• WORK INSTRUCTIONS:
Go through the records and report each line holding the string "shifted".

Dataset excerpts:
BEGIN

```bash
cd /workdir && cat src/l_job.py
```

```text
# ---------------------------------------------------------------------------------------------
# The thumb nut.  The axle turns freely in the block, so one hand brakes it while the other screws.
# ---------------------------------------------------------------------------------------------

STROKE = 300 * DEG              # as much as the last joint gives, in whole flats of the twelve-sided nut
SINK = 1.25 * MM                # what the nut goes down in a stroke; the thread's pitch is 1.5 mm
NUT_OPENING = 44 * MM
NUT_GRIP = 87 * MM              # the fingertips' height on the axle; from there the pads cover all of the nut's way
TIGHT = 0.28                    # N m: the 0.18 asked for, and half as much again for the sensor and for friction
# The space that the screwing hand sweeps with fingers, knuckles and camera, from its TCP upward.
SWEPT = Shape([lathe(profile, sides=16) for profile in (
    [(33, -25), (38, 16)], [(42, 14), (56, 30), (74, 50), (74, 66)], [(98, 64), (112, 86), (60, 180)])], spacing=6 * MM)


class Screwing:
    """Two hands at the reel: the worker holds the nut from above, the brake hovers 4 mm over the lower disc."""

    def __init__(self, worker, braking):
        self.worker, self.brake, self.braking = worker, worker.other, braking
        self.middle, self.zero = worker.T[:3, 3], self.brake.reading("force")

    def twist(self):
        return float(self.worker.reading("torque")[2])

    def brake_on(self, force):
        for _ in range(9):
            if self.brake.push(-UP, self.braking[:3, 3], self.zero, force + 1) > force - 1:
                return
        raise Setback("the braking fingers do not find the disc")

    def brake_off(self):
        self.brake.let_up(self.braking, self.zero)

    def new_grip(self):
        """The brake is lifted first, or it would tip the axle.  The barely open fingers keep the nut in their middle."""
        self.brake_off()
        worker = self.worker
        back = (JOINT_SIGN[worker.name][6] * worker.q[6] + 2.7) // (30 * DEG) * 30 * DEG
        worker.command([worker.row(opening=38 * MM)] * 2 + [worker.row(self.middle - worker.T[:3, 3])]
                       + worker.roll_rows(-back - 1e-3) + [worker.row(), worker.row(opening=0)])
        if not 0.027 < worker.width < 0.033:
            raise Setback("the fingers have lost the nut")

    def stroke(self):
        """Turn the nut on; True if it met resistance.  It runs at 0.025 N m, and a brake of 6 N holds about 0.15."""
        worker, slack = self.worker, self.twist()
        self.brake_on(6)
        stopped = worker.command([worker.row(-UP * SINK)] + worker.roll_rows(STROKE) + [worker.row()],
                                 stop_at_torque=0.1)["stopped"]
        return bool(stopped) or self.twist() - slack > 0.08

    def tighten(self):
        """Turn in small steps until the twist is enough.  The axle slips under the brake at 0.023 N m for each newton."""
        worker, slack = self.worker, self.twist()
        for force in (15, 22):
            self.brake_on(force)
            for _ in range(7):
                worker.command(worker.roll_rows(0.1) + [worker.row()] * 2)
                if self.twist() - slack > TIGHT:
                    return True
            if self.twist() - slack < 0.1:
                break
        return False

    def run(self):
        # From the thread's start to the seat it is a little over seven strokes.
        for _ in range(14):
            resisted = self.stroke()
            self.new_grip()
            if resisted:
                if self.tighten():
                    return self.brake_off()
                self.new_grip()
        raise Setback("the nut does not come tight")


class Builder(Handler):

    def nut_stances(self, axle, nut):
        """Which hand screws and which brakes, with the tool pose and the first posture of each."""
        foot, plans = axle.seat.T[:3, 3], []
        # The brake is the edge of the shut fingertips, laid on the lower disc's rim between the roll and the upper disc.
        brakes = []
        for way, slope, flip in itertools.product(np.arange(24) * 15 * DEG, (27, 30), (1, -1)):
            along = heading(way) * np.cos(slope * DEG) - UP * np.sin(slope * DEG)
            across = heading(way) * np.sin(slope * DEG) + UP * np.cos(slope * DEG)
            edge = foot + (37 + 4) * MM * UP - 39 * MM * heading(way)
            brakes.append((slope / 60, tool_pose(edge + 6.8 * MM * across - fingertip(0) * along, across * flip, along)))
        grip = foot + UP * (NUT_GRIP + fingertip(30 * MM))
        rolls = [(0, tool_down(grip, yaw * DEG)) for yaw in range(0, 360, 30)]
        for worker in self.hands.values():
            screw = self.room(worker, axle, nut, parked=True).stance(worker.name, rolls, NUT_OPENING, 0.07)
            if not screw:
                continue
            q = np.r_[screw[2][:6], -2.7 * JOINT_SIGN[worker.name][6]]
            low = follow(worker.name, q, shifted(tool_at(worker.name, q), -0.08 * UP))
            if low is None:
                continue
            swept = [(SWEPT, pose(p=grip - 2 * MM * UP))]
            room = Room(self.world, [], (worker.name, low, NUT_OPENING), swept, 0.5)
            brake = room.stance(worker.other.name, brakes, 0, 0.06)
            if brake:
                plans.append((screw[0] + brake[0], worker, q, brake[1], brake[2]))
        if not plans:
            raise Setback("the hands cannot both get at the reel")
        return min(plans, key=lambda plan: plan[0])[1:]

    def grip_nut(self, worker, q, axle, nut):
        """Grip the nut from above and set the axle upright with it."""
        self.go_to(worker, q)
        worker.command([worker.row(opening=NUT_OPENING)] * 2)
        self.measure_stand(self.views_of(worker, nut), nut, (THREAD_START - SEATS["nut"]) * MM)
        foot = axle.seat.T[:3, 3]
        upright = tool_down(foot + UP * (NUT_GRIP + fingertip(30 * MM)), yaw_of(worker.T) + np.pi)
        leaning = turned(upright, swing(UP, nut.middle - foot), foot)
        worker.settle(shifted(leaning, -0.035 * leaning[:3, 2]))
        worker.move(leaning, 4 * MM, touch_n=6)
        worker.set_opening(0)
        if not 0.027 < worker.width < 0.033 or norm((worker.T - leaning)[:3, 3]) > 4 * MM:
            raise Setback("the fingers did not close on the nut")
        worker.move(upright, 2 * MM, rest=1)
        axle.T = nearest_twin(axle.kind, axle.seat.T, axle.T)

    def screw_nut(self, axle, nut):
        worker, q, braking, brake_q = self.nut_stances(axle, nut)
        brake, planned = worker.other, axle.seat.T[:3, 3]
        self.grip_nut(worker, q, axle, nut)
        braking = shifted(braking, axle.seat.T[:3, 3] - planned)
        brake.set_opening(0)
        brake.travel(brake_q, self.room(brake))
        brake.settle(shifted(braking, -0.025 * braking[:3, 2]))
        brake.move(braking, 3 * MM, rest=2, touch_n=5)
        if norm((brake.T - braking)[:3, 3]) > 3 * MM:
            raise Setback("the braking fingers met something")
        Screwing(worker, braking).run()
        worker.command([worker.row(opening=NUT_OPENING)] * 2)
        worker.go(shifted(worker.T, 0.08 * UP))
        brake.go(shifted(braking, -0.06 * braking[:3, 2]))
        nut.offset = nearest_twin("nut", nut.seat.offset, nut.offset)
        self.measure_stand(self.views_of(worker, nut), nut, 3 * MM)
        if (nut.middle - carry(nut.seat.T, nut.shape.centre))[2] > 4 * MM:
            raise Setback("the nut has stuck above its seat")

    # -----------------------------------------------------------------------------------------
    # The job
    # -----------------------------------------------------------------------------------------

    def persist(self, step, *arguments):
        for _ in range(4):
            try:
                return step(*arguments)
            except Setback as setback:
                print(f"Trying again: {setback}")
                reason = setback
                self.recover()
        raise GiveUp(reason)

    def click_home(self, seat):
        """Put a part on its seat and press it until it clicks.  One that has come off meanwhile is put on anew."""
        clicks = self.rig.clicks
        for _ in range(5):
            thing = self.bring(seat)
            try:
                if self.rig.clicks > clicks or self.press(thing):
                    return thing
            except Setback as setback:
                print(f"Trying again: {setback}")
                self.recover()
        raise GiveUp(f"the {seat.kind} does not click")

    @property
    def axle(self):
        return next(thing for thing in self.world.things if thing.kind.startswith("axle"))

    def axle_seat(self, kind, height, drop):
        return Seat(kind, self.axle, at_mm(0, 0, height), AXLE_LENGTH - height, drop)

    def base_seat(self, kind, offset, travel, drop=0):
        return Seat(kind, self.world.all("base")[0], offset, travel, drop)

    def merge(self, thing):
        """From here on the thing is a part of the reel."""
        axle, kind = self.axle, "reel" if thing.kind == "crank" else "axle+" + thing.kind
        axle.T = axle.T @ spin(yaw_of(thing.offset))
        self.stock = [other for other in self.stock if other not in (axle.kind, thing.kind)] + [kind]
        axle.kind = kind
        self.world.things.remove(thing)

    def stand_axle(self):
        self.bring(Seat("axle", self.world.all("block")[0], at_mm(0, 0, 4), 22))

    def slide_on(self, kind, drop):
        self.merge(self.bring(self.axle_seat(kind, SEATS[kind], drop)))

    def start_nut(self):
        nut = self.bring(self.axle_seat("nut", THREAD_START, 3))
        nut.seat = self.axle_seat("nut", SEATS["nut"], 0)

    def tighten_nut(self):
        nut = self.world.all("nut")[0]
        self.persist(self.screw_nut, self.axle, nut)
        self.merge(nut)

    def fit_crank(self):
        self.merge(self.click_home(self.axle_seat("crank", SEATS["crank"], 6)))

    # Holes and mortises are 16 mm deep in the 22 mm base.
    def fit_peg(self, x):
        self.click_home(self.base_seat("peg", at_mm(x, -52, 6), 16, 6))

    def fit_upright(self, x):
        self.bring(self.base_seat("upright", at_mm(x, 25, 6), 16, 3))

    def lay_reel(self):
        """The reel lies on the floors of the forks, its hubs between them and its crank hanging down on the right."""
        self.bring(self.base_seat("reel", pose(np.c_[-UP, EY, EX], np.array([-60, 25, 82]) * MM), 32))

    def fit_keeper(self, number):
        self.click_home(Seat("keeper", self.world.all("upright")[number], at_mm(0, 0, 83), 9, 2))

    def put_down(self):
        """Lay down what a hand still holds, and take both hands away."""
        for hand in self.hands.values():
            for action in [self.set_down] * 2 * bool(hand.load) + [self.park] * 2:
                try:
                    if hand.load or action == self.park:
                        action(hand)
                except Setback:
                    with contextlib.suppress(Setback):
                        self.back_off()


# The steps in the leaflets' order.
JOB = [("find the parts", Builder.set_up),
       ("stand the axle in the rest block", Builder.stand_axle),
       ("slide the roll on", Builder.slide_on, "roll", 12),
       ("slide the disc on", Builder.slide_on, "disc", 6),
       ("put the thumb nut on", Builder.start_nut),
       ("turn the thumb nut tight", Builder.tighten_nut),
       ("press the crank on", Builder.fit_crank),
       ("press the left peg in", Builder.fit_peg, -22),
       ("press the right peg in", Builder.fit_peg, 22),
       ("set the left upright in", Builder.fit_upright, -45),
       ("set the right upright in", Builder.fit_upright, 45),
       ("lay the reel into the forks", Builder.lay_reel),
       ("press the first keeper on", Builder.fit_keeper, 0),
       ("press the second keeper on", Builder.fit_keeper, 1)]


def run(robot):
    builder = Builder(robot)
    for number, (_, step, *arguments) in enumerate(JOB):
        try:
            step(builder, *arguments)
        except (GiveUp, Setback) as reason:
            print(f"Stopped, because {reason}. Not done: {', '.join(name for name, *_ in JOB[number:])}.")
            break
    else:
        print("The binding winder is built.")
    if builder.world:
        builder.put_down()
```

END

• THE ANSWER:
            low = follow(worker.name, q, shifted(tool_at(worker.name, q), -0.08 * UP))
        worker.settle(shifted(leaning, -0.035 * leaning[:3, 2]))
        braking = shifted(braking, axle.seat.T[:3, 3] - planned)
        brake.settle(shifted(braking, -0.025 * braking[:3, 2]))
        worker.go(shifted(worker.T, 0.08 * UP))
        brake.go(shifted(braking, -0.06 * braking[:3, 2]))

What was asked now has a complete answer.